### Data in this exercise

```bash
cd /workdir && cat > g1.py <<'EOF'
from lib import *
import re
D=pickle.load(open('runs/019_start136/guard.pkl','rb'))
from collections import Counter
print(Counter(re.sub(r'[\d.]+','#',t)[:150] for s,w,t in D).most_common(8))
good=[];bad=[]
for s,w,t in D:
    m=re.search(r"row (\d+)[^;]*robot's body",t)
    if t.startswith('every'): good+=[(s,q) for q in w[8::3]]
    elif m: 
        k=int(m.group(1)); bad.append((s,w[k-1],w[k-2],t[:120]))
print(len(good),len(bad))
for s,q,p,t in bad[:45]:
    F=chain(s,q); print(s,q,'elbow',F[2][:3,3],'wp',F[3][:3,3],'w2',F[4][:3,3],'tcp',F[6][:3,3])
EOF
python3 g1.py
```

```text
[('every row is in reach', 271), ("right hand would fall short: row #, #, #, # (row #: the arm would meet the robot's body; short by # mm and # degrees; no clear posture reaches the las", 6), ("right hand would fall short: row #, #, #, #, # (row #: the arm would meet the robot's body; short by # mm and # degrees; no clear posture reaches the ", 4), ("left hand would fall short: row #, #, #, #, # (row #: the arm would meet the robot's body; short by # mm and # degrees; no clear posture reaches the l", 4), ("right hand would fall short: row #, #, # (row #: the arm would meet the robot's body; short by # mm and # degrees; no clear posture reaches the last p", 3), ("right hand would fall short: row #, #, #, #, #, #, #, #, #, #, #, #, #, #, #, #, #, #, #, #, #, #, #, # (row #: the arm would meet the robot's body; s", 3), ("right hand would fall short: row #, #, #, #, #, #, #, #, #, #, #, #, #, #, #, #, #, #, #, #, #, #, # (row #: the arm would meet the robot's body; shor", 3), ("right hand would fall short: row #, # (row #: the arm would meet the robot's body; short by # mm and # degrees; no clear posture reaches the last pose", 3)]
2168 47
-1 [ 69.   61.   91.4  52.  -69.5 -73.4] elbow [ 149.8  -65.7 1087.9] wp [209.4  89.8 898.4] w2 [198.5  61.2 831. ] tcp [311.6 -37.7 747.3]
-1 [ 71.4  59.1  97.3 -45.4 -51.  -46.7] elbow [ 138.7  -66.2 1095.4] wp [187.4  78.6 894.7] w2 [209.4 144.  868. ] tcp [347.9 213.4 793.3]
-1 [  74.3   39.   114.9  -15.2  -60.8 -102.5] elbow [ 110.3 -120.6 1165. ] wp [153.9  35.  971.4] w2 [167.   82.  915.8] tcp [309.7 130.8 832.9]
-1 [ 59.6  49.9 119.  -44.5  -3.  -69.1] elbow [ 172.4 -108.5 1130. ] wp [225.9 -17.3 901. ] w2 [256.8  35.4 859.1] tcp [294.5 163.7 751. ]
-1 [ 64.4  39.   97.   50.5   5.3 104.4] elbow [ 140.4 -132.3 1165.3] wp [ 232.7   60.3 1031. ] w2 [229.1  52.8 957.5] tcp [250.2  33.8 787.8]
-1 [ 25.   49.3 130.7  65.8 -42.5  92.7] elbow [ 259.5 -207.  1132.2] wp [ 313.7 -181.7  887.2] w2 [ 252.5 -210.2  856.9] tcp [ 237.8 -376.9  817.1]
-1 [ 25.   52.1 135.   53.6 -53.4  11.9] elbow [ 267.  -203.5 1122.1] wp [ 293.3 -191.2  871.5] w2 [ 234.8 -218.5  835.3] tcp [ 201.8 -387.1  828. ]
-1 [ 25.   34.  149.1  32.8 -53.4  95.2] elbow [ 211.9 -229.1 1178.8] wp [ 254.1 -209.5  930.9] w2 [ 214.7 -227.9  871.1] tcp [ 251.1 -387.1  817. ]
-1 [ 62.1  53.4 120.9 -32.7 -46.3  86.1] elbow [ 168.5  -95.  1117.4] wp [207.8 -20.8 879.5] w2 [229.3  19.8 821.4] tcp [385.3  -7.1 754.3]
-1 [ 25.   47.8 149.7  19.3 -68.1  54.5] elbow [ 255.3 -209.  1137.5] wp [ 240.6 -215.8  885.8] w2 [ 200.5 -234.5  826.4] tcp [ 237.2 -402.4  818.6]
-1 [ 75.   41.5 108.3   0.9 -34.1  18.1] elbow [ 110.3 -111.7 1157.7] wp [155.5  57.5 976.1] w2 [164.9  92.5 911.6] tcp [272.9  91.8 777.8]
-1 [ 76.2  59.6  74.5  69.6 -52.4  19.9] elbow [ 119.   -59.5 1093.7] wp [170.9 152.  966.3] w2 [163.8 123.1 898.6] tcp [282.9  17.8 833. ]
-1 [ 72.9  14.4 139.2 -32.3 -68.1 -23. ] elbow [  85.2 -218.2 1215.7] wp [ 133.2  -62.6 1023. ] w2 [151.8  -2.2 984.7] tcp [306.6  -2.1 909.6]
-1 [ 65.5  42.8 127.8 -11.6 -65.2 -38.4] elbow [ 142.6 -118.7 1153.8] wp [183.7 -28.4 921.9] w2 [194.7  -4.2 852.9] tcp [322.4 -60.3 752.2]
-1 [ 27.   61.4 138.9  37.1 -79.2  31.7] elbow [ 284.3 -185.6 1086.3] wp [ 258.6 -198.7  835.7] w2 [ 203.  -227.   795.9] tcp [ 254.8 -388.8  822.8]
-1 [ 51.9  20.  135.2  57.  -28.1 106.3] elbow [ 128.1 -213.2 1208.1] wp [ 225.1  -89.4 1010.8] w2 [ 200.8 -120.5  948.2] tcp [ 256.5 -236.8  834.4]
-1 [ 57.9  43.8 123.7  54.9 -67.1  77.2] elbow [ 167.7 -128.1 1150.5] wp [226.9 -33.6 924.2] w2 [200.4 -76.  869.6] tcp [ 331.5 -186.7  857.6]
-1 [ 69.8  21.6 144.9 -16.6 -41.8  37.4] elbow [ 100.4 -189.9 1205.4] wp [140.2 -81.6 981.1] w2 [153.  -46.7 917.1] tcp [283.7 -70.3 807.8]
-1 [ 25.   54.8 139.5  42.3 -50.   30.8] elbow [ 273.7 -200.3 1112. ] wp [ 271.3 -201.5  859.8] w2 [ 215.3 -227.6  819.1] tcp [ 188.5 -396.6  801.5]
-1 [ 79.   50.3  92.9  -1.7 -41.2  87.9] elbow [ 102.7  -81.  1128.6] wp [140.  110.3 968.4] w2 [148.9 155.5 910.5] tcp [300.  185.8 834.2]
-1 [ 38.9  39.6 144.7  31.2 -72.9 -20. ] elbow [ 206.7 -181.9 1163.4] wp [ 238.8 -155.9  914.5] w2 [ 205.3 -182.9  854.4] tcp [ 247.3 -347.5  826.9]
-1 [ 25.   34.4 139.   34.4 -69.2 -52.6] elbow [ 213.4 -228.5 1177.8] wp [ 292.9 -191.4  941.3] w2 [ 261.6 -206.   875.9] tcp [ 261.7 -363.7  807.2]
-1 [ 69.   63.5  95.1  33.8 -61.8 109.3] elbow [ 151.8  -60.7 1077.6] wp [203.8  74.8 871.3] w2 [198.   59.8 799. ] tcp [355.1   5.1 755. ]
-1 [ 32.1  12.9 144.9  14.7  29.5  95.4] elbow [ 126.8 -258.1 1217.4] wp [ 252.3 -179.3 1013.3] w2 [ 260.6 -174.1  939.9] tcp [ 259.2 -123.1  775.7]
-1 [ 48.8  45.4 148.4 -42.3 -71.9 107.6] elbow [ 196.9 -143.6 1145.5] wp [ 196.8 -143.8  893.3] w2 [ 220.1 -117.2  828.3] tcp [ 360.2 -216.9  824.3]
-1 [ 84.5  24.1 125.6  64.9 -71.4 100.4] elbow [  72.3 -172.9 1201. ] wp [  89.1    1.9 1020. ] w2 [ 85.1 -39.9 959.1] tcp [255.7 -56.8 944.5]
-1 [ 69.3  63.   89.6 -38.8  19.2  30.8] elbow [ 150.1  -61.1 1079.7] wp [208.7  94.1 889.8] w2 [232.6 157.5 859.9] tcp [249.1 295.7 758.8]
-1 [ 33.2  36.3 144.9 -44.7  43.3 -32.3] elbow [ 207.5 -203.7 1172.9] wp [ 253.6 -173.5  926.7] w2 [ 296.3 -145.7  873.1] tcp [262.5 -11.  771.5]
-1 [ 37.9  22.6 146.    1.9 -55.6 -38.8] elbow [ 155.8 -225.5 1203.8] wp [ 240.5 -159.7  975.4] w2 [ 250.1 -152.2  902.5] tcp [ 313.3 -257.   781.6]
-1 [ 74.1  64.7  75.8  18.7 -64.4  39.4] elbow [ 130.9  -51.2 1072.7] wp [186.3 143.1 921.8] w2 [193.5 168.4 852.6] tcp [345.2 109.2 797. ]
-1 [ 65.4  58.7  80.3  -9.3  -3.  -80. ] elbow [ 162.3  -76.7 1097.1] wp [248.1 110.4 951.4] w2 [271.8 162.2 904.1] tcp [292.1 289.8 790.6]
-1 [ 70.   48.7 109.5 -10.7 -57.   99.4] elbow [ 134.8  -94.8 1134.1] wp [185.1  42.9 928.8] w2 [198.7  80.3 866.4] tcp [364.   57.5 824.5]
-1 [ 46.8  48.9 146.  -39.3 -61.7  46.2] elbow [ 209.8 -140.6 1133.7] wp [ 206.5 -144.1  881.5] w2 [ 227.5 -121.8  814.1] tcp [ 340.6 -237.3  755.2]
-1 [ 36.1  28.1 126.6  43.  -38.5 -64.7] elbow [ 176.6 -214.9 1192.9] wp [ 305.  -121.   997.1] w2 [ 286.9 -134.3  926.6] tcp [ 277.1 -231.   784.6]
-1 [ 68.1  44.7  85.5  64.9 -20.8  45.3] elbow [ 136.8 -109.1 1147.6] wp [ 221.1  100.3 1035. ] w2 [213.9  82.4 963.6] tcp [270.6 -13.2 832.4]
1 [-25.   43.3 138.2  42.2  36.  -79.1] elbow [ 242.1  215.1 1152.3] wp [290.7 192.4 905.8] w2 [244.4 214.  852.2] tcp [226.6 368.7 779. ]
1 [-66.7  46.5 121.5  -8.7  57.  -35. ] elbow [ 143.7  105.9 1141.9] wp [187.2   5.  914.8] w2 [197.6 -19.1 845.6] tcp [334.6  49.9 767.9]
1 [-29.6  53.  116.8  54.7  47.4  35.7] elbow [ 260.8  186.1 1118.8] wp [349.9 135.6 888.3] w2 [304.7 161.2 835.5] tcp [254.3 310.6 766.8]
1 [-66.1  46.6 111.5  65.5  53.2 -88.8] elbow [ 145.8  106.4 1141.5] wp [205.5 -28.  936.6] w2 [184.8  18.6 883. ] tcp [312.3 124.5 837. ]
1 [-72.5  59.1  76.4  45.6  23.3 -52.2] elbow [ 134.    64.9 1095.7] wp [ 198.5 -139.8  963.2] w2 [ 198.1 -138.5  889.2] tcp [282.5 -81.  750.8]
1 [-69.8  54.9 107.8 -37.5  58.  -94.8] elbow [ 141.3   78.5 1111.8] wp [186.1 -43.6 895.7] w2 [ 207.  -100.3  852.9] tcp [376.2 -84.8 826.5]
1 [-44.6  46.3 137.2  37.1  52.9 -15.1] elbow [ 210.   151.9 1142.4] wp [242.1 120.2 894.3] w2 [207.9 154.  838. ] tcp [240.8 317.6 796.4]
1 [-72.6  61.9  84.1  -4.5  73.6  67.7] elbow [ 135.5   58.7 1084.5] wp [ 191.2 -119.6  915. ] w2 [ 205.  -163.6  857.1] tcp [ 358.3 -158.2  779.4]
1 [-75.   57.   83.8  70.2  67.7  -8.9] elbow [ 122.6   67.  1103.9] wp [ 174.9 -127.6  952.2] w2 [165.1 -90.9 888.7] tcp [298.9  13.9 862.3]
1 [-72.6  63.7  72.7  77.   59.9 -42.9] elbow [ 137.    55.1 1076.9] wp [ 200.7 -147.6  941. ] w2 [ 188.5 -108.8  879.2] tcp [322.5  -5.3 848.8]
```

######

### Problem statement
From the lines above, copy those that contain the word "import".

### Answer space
from lib import *
import re
from collections import Counter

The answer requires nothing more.